White Elephants
Chris Mayer
The
Daily Reckoning
October 4, 2004
The Daily
Reckoning PRESENTS: The story of two white elephants, a bucket of
white plaster and a fake currency. Read on...
Poor P.T. Barnum.
He had gone through all the trouble and expense of getting a
real white elephant to the States, only to be upstaged by a phony
competitor.
By 1884, just
about every large American circus had at least one elephant.
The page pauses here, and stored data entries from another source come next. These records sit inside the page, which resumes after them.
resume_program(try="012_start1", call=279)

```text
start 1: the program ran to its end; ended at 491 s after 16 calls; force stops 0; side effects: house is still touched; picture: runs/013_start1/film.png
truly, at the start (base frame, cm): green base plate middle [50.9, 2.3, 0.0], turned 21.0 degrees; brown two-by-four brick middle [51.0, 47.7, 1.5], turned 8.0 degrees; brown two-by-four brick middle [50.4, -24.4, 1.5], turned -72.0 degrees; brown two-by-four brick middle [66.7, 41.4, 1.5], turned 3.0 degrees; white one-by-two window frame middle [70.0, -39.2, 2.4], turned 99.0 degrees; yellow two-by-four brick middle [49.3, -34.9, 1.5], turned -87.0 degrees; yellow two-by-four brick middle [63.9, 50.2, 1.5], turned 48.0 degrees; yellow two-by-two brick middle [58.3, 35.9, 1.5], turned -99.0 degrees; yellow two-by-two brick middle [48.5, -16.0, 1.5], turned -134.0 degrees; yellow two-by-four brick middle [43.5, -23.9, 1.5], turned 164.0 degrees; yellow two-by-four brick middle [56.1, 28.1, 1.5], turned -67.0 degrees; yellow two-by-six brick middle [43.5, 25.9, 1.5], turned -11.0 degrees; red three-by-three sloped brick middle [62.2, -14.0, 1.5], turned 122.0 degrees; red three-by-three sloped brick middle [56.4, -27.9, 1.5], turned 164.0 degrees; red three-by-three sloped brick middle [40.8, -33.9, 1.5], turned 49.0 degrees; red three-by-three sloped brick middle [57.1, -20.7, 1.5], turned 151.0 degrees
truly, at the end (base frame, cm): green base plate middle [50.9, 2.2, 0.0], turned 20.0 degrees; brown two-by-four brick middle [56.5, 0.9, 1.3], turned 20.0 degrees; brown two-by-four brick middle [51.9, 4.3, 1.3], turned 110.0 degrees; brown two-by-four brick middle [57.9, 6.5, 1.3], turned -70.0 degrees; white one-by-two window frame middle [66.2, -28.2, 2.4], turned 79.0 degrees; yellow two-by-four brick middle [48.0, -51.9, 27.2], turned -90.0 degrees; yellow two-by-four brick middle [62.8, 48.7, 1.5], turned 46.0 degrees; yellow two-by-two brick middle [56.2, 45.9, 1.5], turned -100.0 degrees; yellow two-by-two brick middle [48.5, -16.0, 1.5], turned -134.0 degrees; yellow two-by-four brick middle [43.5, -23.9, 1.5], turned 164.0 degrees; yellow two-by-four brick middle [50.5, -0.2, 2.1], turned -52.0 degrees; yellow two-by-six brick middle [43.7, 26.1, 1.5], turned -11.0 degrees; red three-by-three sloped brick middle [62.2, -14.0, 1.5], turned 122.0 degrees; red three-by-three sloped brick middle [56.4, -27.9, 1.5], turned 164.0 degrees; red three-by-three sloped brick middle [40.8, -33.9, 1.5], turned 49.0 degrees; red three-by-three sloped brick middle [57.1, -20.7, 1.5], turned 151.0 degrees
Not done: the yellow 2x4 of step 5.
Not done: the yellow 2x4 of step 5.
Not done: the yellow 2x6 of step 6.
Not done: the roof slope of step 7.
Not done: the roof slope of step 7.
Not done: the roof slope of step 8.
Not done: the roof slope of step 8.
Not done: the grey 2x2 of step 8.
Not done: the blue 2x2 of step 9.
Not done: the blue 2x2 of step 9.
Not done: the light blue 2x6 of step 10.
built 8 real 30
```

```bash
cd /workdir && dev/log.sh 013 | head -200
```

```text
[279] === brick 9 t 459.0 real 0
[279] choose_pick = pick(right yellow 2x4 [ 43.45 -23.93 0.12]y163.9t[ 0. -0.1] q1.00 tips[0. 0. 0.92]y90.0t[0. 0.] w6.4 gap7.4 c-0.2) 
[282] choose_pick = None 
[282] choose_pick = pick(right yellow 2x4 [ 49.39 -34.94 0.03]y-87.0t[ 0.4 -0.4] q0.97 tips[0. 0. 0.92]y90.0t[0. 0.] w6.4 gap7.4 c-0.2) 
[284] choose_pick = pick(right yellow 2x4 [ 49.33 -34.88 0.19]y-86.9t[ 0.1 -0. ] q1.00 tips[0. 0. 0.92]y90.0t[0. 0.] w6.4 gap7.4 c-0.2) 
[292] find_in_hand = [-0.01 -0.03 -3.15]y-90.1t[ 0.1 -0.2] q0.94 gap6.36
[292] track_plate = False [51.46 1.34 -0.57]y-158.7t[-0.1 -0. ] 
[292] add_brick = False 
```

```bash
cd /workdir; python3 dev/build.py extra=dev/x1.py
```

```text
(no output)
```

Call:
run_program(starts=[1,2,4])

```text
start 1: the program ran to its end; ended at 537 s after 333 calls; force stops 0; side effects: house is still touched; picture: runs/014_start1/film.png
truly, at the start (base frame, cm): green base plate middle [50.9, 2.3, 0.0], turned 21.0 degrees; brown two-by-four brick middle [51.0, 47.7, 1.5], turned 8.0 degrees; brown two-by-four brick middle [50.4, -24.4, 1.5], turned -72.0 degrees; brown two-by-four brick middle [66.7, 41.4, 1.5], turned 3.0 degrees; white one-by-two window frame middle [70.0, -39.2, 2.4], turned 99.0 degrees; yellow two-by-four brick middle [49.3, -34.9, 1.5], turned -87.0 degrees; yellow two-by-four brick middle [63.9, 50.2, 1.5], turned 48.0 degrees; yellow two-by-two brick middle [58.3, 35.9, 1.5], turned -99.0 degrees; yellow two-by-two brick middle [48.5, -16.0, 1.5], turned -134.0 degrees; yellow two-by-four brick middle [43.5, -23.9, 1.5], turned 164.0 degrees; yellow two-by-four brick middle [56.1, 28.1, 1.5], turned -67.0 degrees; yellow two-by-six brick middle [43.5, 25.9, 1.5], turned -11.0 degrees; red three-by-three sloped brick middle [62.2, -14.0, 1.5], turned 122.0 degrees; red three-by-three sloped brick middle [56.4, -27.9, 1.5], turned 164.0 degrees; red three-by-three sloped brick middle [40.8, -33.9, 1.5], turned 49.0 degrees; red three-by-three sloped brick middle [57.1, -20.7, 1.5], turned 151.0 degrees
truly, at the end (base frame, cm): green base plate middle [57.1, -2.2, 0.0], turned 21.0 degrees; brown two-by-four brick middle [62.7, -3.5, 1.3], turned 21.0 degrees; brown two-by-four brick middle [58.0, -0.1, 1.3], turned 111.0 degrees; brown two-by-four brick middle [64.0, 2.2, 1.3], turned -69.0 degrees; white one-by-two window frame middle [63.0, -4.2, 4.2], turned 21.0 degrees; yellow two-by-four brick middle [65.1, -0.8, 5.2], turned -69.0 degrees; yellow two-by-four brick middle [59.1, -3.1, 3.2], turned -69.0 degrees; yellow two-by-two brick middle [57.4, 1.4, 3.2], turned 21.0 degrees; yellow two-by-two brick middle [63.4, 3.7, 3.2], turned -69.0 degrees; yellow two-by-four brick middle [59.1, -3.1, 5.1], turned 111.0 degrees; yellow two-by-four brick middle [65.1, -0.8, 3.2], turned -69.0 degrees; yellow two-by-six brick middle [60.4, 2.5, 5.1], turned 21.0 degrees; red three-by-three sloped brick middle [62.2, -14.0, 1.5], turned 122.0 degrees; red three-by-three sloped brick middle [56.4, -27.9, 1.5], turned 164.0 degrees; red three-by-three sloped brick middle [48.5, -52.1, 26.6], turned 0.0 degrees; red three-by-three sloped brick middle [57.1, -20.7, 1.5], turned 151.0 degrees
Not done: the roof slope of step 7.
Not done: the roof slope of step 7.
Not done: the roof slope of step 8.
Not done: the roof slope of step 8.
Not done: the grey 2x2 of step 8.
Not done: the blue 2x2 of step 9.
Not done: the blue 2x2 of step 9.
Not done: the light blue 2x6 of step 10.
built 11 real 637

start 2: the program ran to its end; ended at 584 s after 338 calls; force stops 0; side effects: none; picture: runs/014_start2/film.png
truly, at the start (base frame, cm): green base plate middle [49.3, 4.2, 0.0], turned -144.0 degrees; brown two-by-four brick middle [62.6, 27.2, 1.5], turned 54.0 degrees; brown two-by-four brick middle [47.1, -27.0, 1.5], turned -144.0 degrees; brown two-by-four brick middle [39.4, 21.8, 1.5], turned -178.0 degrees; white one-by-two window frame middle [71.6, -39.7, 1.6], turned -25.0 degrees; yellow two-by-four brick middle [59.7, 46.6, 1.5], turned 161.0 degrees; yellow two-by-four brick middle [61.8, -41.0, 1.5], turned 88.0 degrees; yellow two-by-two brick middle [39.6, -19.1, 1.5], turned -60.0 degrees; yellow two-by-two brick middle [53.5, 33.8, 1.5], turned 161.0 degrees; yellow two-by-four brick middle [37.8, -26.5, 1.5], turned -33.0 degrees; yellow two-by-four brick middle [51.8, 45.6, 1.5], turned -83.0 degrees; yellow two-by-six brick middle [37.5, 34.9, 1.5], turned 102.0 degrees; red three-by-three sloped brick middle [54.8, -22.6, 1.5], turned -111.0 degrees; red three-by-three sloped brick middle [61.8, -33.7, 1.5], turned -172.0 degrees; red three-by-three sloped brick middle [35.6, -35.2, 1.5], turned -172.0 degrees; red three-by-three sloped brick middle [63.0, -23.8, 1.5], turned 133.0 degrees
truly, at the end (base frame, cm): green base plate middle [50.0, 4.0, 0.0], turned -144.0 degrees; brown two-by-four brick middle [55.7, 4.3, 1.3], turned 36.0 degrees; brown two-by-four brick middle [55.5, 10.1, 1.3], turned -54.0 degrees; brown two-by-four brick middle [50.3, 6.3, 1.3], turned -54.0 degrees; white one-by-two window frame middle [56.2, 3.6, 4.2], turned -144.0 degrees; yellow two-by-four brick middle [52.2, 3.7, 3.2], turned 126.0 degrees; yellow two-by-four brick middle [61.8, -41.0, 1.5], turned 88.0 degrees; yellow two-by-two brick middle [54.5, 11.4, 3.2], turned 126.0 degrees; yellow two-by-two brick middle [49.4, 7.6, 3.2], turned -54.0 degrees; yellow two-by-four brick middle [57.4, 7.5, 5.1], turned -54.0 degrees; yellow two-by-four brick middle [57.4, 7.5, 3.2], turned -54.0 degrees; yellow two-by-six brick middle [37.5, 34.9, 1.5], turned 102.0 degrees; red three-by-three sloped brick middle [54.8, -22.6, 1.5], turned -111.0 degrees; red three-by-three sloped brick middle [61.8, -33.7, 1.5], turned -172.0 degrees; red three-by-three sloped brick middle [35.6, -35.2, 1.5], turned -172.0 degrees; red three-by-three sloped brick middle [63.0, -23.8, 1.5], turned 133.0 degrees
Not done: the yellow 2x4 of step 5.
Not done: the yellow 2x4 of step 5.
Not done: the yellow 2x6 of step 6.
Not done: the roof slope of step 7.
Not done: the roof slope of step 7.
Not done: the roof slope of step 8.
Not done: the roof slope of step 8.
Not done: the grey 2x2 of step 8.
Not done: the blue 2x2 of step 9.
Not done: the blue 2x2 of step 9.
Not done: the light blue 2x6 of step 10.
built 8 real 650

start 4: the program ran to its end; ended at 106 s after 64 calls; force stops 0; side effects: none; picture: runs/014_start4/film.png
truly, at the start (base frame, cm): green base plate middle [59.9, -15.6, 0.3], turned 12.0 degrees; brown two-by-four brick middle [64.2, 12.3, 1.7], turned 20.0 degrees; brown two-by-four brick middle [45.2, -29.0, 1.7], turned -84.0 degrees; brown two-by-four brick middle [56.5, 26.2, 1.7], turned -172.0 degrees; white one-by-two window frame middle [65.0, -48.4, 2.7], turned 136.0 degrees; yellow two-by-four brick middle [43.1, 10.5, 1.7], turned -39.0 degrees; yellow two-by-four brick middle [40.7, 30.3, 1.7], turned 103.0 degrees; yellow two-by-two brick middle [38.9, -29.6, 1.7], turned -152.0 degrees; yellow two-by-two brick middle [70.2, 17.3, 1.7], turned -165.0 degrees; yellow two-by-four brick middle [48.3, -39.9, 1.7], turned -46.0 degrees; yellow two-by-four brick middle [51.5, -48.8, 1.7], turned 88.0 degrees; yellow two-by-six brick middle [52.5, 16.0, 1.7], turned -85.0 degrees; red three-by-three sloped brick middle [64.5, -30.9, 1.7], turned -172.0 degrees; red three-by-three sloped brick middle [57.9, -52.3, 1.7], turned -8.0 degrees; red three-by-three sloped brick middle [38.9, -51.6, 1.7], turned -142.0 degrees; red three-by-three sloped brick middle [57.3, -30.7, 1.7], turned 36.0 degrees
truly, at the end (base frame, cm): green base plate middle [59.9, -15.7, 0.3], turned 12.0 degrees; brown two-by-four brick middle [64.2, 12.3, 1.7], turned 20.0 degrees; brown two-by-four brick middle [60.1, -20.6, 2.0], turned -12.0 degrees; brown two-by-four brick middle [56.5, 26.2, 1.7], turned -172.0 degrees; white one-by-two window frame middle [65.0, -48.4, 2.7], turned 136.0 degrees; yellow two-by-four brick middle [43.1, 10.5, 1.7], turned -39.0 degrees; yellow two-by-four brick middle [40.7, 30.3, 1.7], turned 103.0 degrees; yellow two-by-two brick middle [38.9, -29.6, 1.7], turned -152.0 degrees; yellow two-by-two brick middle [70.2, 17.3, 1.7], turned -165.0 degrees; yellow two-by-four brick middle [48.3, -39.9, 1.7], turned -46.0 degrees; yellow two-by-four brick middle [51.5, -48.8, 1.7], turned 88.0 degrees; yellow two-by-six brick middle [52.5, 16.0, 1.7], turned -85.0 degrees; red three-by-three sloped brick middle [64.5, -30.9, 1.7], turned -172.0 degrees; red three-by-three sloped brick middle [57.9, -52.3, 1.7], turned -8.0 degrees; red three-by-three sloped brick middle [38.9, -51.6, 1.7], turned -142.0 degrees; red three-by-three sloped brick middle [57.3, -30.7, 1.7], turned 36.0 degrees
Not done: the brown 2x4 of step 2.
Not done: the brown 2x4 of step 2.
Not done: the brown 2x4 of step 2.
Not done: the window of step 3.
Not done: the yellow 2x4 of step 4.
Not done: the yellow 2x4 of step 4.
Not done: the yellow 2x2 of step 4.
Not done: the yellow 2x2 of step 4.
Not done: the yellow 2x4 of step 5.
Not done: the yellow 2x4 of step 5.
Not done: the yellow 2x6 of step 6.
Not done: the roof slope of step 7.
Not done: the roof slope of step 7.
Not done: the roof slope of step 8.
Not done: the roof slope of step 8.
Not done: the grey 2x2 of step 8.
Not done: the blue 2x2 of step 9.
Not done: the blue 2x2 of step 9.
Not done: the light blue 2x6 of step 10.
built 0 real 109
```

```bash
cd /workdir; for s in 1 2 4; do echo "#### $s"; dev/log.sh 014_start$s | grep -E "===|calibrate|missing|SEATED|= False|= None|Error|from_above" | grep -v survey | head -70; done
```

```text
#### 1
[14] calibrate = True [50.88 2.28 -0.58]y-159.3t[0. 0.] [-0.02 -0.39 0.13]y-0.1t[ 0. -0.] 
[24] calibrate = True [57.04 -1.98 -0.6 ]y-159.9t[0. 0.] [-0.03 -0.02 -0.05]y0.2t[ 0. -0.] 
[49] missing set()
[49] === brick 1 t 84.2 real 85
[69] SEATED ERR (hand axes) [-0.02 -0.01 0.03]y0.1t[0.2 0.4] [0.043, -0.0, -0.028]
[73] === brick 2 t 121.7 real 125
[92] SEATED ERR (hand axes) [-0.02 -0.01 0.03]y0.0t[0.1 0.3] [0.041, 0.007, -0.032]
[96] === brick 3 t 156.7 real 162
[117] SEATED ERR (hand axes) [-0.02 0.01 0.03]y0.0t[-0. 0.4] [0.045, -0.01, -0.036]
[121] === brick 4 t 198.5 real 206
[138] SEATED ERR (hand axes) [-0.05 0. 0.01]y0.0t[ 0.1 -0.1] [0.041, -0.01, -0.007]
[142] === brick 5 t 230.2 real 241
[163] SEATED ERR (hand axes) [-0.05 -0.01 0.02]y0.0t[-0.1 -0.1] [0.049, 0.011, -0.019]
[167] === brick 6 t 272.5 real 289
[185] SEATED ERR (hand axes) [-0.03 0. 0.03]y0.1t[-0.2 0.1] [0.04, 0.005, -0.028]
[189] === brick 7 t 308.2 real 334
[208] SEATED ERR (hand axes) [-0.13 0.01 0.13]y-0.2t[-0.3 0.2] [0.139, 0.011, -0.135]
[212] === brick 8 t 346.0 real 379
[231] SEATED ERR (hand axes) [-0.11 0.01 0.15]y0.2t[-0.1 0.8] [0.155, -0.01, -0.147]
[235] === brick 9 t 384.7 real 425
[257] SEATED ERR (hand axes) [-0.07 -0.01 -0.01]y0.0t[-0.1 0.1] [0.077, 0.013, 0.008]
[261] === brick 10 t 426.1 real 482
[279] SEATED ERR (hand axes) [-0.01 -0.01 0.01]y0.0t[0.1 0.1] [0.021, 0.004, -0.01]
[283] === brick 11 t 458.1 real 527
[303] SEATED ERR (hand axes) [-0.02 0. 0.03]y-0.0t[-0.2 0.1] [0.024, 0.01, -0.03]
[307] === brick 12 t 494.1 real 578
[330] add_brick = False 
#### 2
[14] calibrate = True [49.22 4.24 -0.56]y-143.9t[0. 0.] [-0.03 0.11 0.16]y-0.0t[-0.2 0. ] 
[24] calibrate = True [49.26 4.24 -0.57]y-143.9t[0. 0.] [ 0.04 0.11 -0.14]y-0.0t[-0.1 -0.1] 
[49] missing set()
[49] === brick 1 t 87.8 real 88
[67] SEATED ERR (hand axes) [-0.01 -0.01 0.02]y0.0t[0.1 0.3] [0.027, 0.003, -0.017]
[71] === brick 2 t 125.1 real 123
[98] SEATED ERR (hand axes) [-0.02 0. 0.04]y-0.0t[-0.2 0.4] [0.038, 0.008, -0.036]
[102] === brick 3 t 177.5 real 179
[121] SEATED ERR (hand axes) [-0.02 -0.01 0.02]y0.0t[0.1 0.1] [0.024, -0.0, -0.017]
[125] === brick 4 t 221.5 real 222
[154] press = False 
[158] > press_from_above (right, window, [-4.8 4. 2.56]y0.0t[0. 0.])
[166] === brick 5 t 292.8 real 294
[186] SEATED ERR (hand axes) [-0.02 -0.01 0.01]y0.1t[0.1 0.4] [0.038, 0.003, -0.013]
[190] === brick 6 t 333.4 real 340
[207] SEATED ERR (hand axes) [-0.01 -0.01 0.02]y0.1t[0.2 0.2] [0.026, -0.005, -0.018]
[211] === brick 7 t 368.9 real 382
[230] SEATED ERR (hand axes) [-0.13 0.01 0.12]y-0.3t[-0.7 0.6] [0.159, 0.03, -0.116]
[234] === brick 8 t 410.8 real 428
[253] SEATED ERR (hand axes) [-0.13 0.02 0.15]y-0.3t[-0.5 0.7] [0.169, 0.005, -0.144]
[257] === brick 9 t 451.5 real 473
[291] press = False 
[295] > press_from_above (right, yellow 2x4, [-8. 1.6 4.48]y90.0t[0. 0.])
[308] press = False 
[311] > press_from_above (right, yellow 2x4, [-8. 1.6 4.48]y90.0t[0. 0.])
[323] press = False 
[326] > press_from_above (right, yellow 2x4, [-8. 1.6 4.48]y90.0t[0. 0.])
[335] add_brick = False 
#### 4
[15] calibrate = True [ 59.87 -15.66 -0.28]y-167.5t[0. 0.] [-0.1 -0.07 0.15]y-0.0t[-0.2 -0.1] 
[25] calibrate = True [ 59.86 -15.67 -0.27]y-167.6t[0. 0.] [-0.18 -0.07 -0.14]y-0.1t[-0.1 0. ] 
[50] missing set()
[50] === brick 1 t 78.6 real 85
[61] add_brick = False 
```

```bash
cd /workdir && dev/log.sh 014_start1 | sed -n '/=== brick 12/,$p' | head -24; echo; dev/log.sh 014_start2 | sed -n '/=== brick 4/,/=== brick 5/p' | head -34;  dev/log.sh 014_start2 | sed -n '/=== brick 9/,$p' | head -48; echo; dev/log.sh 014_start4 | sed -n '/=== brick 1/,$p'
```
Its novelty had worn off, so promoters such as P.T. Barnum had
to find something new with which to entertain their customers.
Barnum found
what he was looking for in a rare white Burmese elephant. He
purchased one, named Toung Taloung, from King Thibaw. Barnum
put it on display in London for about a month before its American
debut at Madison Square Garden.
Circus organizers,
though, are a crafty lot. One of P.T. Barnum's main rivals those
days was Adam Forepaugh, proprietor of the Adam Forepaugh Shows,
billed as, "The oldest, largest and best circus and menagerie
in America."
Not to be outdone,
Forepaugh, hearing about Toung Taloung's successful debut in
London and stewing over his rival's popular find, decided to
trot out his own white elephant in a Philadelphia show - six
days before Toung Taloung arrived in America. Forepaugh's elephant
was dubbed "The Light of Asia."
How did Forepaugh
do it? Easy. He faked it. His animal trainers and handlers scrubbed
an ordinary gray elephant with white plaster and used peach-colored
tint around the animal's ears, trunk and feet.
The war of
words began, of course, with Barnum angrily protesting Forepaugh's
"swindling, cheating, false and fraudulent elephant, which
he is now knowingly, willfully and criminally imposing upon the
community."
The most galling part of it all was that the public vastly preferred
Forepaugh's fake - at least for a time.
Today's American
dollar is a lot like Forepaugh's white elephant. It is, quite
simply, a fake.
For most of
the dollar's history, it was defined in terms that people from
all nations and from all places understood. It was defined in
terms of how much gold you could turn it in for, like redeeming
chips for money at a casino. This amount was fixed. For a time,
a dollar was 1/35 of an ounce of gold. If you had $35, you could
exchange it for an ounce of gold.
That is what
a dollar was, and gold was an essential part of it. You could
no more separate dollars and gold than you could separate 12
inches from a foot.
But they were
separated. It was a long fight - a long, tortured road through
all sorts of political swindling and monetary mix-ups. From the
classical gold standard (that survived from the time of Waterloo
through the beginning of World War I) to the Bretton Woods Agreement,
the trend was always to try to free money from the shackles of
gold.
A gold-backed
dollar was like a shackle because it helped prevent politicians
from printing more dollars than they had gold to back it. That
was one of the main virtues of the gold standard (though even
during gold's heyday, governments and banks would occasionally
slip through its chains).
Politicians,
understandably, didn't like this kind of restriction. After all,
there were wars to be fought, elections to be won. Isn't that
always the way? We always want things that we cannot presently
afford. The difference is that we can't just go in our basement
and turn on a printing press and spend the money the next day.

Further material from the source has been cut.